No, it's my manners that first kicked in and had me swerving from the table. There was only one cookie left one day, and how I would have loathed to be the one who finished the plate. There's something taboo about eating the last. And I have come to observe, in my petrie dish office chock full of only women, that it is a universal feeling among my gender. A heaping plate of cookies can be whittled down in thirty minutes flat, but that last cookie will last for days. DAYS. Seriously.
It's a little something I call last-one-ism. I think my dear friend Anna has a grand idea when she posted a recipe for ONE COOKIE. Sure, it called for something like a 1/32 teaspoon or something like that, but what serious baker doesn't have one of those, you know what I mean? But if you only made one cookie, can you IMAGINE how long that sucker would last?

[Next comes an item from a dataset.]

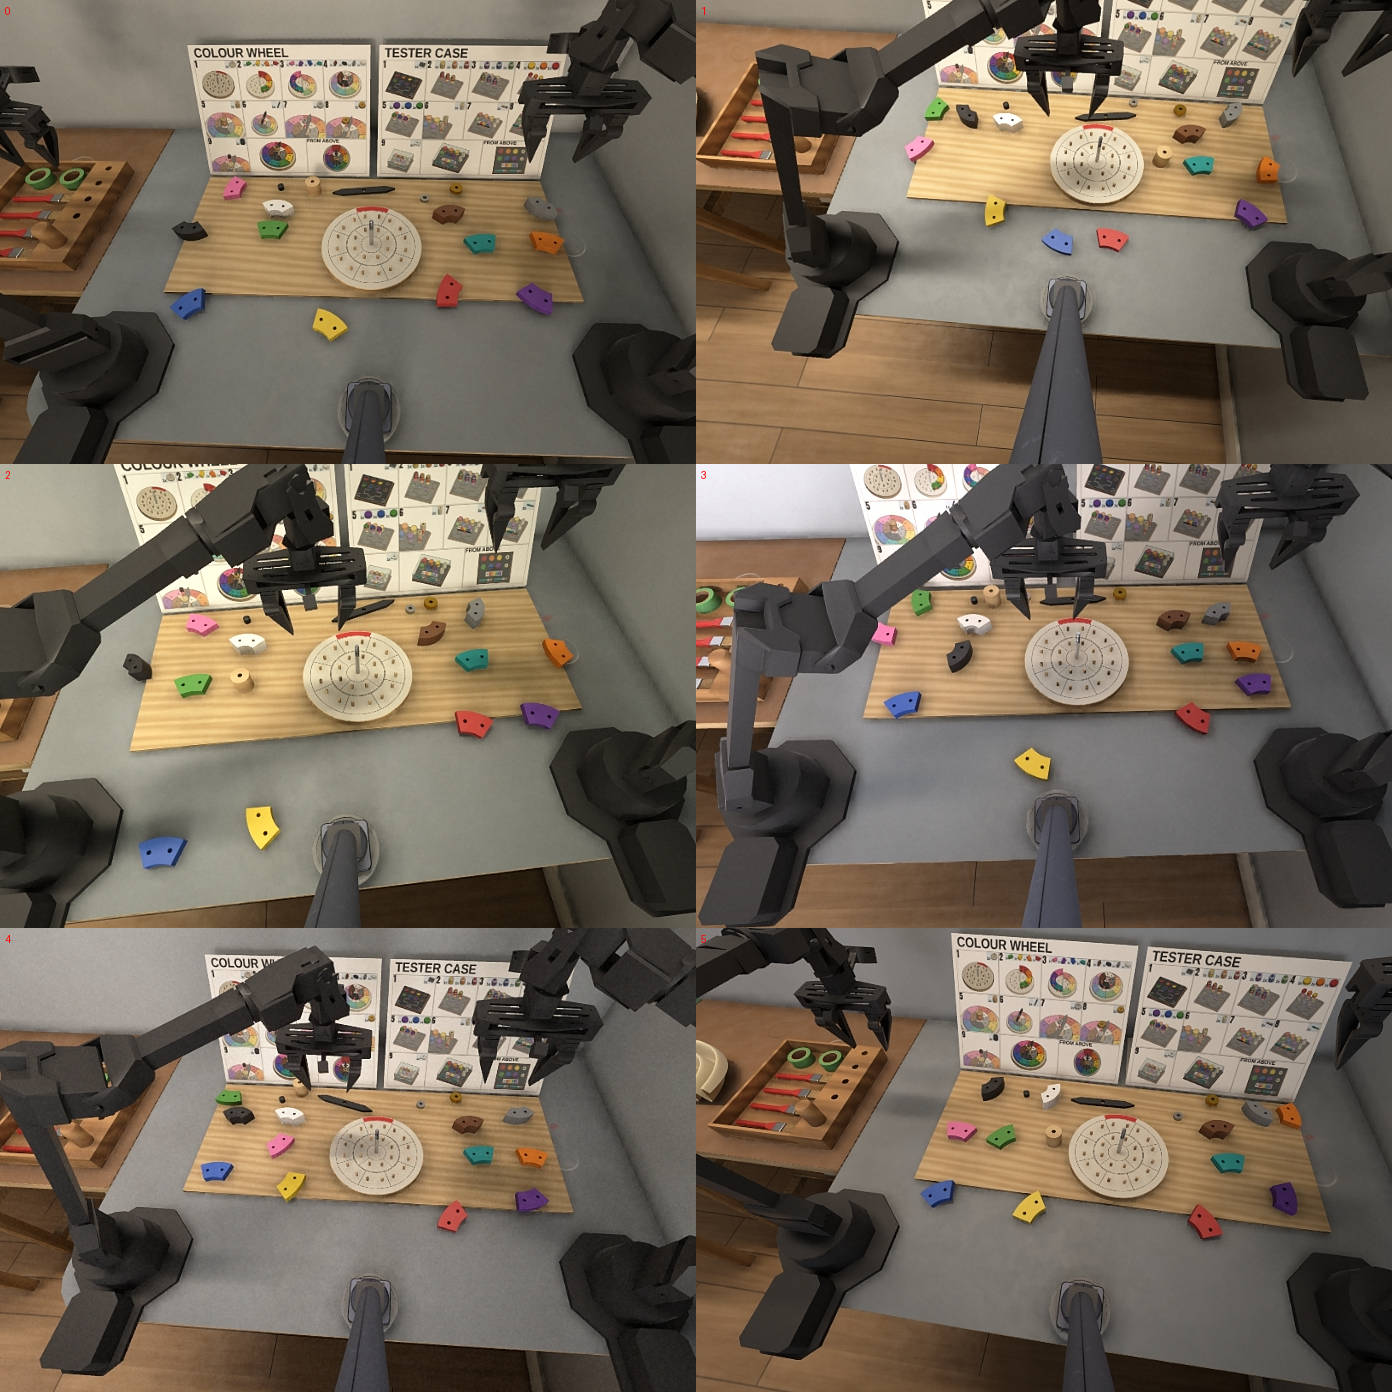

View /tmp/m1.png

You'd put it on a pedestal and stare at it for days, letting the anticipation build, and planning the exact moment of your foray into sugardom. Maybe you'd even take a nibble here, a nibble there, savoring every morsel. Maybe, just maybe...if you were female. If you were male, you'd probably thirty-six-isize the recipe and gorge on all three dozen cookies the same afternoon, but I digress...
And the clincher, that which sealed my resistance of the daytime saccharine, was my own brand of sweet, a sweet of a time-sensitive, healthful sort: CITRUS. I crossed the street to the grocery store during my break one morning, and lugged a bag of grapefruit and a bag of oranges in each hand. Just a word to the wise, it's nearly impossible to look graceful with a hefty bag in each hand with arms slightly extended to your sides to avoid bag-collision with your legs, and wearing boots with decently high heels. Oh, and crossing a street that turned really busy while you were buying produce. It's really hard to run with decently high heels and weighted bags in each hand with arms extended slightly. Counter weighting really would suck in such a scenario. Just speculating, of course.
So, deciding not to refrigerate my purchases, the bags sit beneath my desk. I have get through them before they smell, or I'll pay. Eat-em-before-they-rot-ism. It's difficult to think of cookies when you have a stomach full of pith. And, suddenly, cookies, bars, and biscotti are non-issues. My lavender falls have orange sections floating in their cascading streams, and I'm beginning to accept that I'm actually going to have to see old age. Not that I'll look it, naturally. I'm still working to convince people that I'm out of high school. So passes another chapter in my journey toward the completely boring.